Time for another list like the last two or three I’ve done over the last 4+ years (and that I’m too lazy to search for). It’s good for the soul; it cleanses the BS tolerance palate so you can ingest more without dying.
And I do not mean to be cryptic. This list is flat-out take-it-at-face-value. In fact, misery loves company, so please feel free to add to this list. In fact, I covet your additions. Please…add.
Today’s Hate List
- Going to bed at 10 because you got up at 3 yesterday, only to wake up at 2:30 a.m. and not be able to get back to sleep until around, oh, 15 minutes before the alarm goes off.
- All. Political. Campaigns. I swear to the gods, if Congress doesn’t reform the way they’re done, I’m going to appear at rallies with a big ol’ ratty fly swatter and storm the podium every time one of these jokers makes a personal attack on the other. So alert Homeland Security; I’m comin’.
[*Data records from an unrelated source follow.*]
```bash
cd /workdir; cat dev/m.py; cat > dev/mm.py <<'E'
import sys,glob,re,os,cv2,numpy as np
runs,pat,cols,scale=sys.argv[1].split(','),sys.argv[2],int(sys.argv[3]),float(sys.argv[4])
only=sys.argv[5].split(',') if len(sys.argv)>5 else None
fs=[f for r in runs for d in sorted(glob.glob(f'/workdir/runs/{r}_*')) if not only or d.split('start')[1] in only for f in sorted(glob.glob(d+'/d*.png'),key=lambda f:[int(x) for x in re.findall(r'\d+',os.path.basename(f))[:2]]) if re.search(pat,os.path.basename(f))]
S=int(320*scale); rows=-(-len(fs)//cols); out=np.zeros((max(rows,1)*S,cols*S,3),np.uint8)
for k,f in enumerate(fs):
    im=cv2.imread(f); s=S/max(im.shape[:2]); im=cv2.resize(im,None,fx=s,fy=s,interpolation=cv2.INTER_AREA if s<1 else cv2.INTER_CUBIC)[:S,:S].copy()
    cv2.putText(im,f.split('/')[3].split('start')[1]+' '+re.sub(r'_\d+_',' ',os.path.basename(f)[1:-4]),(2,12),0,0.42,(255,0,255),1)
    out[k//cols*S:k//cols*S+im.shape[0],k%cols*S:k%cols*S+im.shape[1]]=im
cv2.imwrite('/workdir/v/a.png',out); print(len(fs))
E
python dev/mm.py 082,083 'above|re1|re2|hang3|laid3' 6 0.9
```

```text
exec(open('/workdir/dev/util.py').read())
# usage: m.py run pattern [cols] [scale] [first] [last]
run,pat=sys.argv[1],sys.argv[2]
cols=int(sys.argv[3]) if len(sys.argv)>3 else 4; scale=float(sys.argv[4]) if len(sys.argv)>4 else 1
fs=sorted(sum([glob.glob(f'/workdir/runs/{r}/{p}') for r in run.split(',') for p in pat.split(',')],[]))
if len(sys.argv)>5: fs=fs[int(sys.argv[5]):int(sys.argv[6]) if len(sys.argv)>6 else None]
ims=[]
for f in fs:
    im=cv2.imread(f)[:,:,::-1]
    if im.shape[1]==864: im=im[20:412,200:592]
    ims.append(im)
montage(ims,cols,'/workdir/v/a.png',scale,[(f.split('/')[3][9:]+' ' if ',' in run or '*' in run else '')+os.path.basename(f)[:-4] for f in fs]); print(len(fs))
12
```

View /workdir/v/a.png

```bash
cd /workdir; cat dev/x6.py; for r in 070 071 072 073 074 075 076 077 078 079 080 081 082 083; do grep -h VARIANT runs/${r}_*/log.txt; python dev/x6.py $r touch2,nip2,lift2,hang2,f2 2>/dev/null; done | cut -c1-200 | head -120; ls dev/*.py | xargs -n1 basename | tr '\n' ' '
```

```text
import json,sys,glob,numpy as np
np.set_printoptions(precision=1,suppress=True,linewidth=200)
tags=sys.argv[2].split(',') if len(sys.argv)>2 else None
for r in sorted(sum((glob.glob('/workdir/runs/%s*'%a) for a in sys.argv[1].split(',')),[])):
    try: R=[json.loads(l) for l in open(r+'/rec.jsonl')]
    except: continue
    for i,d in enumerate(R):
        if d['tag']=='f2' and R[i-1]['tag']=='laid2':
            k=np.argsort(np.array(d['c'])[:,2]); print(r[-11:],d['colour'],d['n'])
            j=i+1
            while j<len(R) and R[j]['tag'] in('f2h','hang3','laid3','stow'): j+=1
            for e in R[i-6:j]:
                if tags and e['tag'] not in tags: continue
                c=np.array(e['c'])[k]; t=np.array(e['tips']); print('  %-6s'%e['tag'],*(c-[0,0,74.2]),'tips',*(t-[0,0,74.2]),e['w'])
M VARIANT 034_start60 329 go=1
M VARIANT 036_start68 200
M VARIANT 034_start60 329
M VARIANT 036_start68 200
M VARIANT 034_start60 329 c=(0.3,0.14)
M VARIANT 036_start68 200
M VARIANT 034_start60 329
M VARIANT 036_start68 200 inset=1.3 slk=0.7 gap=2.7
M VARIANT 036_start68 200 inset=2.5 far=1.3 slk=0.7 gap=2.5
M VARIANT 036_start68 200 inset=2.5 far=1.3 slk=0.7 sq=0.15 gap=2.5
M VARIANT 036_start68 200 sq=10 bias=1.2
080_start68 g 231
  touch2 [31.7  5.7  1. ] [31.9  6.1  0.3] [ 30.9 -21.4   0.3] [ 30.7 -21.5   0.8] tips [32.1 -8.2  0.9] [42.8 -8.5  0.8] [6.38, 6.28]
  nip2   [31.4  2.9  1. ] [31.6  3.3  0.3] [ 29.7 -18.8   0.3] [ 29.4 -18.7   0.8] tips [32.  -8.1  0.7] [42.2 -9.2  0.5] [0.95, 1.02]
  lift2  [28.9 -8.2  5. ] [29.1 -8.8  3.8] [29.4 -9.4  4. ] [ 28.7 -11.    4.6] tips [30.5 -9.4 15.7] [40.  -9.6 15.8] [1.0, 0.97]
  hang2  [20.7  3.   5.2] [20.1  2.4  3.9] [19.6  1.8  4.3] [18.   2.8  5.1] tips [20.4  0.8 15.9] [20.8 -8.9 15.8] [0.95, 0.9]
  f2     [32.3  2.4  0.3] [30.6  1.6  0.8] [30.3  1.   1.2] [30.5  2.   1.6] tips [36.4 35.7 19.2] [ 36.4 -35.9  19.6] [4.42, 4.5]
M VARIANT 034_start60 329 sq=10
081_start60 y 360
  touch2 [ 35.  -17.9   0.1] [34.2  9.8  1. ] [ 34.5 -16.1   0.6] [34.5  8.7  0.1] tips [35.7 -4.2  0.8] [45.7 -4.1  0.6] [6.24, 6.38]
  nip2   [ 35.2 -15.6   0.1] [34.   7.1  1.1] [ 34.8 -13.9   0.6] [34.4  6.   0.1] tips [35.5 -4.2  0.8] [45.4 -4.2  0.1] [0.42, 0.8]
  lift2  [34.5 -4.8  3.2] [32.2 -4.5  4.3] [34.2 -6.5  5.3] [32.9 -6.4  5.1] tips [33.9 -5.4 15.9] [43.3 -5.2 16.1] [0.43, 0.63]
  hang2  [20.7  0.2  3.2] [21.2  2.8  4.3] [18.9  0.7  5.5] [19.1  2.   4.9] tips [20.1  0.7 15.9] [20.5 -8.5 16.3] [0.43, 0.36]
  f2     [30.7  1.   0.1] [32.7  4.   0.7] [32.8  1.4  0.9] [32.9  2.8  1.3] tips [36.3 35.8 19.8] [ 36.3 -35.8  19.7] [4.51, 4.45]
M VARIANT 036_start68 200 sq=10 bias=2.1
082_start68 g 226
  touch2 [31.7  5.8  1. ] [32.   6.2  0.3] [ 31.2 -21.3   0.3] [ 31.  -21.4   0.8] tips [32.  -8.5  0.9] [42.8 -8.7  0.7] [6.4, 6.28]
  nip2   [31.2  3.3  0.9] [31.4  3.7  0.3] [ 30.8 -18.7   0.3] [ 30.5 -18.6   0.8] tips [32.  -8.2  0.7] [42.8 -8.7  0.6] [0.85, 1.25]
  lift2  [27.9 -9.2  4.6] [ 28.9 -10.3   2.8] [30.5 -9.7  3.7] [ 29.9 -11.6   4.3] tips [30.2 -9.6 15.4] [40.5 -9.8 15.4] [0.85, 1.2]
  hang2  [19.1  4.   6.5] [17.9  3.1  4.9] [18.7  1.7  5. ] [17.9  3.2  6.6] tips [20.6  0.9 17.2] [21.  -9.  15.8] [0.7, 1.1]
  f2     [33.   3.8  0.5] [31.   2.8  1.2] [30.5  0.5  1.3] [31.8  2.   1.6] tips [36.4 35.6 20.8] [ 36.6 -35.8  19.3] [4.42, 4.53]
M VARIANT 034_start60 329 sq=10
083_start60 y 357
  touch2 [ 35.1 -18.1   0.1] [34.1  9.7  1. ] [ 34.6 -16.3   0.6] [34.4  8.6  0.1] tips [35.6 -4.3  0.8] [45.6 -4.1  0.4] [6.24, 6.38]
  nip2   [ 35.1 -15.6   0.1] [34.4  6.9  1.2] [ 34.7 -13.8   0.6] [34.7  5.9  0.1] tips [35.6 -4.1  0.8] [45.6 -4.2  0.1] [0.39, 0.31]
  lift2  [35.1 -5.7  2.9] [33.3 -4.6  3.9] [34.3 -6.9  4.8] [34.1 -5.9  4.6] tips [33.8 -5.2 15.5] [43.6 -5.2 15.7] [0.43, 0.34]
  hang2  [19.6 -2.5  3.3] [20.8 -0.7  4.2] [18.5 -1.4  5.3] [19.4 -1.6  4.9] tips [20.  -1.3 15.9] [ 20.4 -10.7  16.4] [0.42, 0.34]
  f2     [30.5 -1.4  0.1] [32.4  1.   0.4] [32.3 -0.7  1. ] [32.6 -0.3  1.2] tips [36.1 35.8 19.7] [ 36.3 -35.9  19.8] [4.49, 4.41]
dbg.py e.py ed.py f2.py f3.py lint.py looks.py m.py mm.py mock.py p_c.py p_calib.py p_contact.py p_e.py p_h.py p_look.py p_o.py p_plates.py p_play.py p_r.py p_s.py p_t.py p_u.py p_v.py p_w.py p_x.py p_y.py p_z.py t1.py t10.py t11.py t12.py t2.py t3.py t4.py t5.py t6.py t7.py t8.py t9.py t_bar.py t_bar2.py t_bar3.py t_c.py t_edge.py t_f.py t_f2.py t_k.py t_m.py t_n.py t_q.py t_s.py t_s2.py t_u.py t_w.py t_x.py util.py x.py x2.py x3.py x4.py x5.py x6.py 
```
- Closed minds that think the Bible is a cut-and-dried instruction manual, and that an ape could understand what God obviously wants. (If that is so, why is there not a single Christian denomination espousing doctrine upon which everyone agrees? Why are there fifteen translations and centuries-long bickering about the intent? I’ll stop here for now.)
- Smelling the remnants of last night’s dinner when you come downstairs in the morning. I spent 15 minutes wiping down my kitchen with Clorox cleaner, washing the walls and taking out the garbage this morning. Juuuuuust what I wanted to do before coffee.
- This one makes the list every dang time: hateful people. I am ashamed of my unclean thoughts about them, and also about including hateful people on a “hate” list — I know, it makes no sense, but work with me here. I’m in a mood. Look, we’re all damaged, right? Everyone falls down. It’s the people who aren’t the least bit concerned with the building-back-up process that grate on me. Shame, shame, shame.
- Getting a cold. Yes, fiends, it’s time for my annual Fall Grippe.
OK, time to let fly. What grates on you this day? There has to be something, unless you’re one of those “every day is a unicorn party on a fluffy cloud with My Pretty Pony” type people, in which case you’re #7 on today’s list.